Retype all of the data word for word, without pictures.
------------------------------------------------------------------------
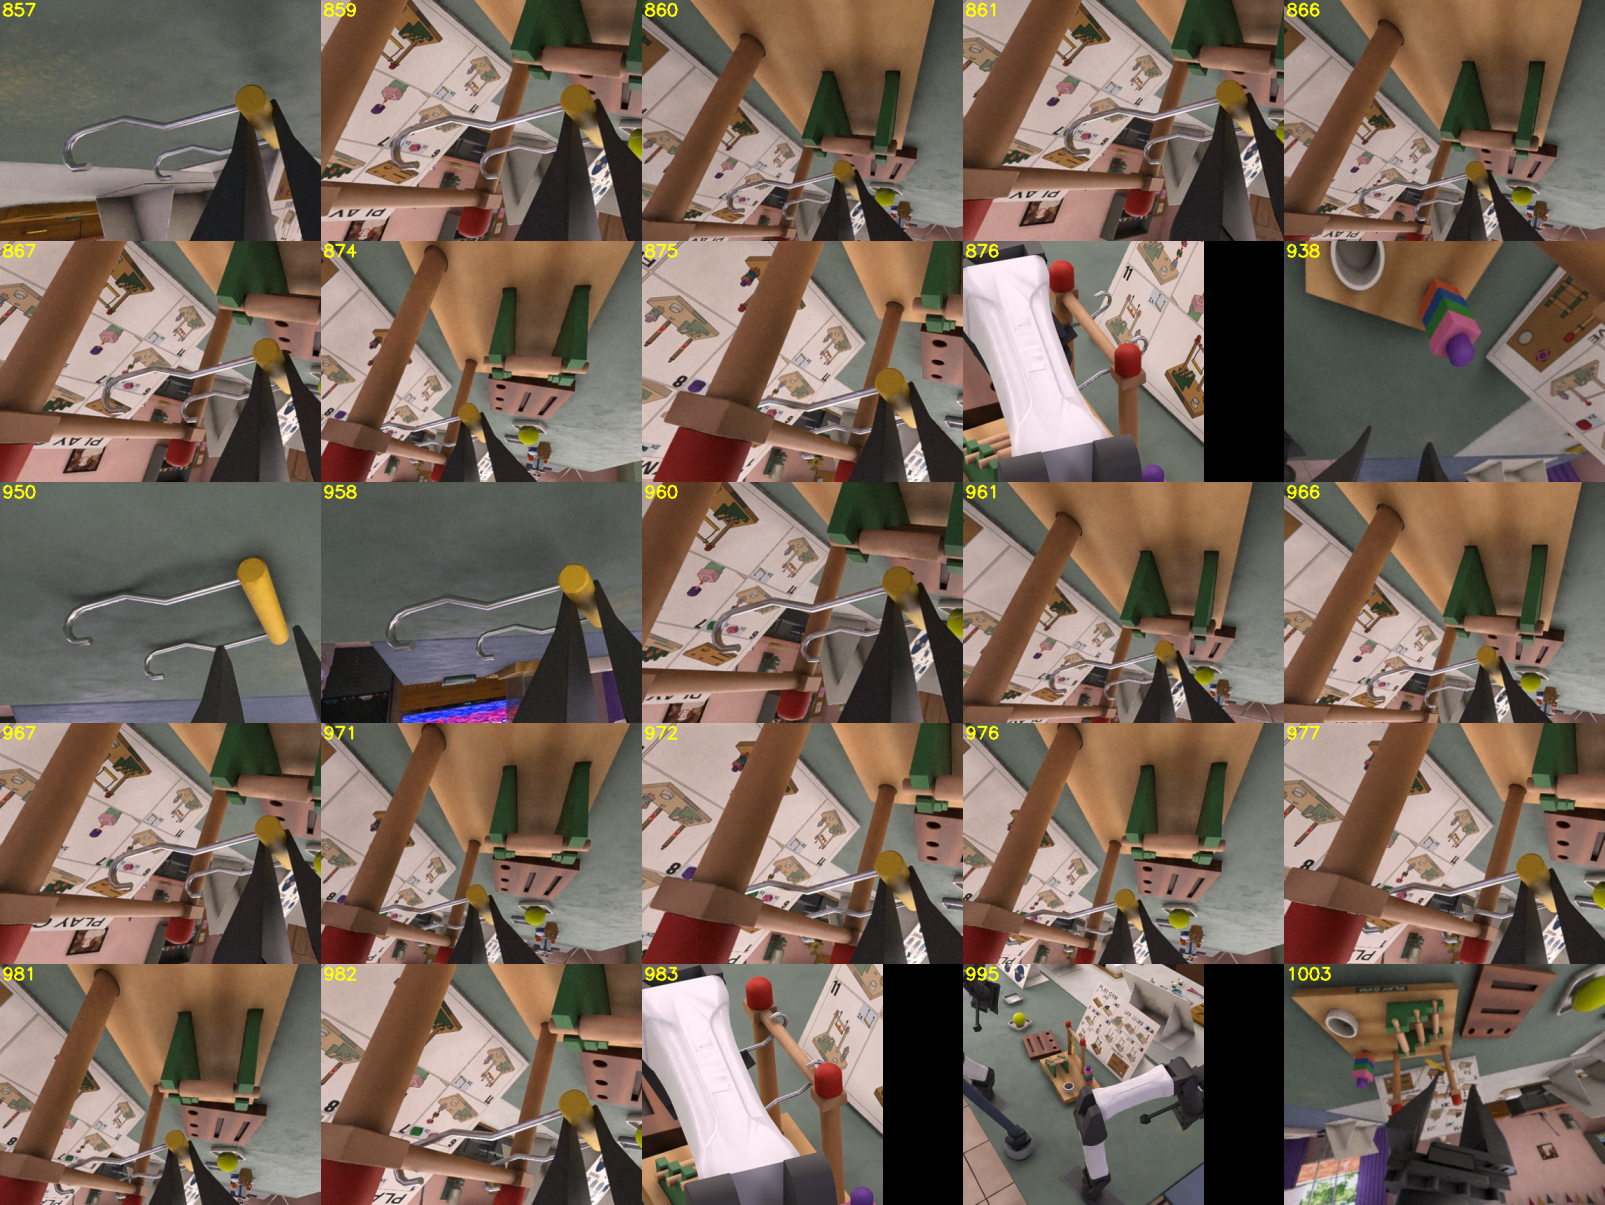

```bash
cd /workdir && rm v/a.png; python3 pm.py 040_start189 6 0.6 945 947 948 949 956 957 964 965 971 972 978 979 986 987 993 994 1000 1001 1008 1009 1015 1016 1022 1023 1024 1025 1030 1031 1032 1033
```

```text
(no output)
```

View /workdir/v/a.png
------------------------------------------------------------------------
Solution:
```bash
cd /workdir && rm v/a.png; python3 pm.py 040_start189 6 0.6 945 947 948 949 956 957 964 965 971 972 978 979 986 987 993 994 1000 1001 1008 1009 1015 1016 1022 1023 1024 1025 1030 1031 1032 1033
```

```text
(no output)
```

View /workdir/v/a.png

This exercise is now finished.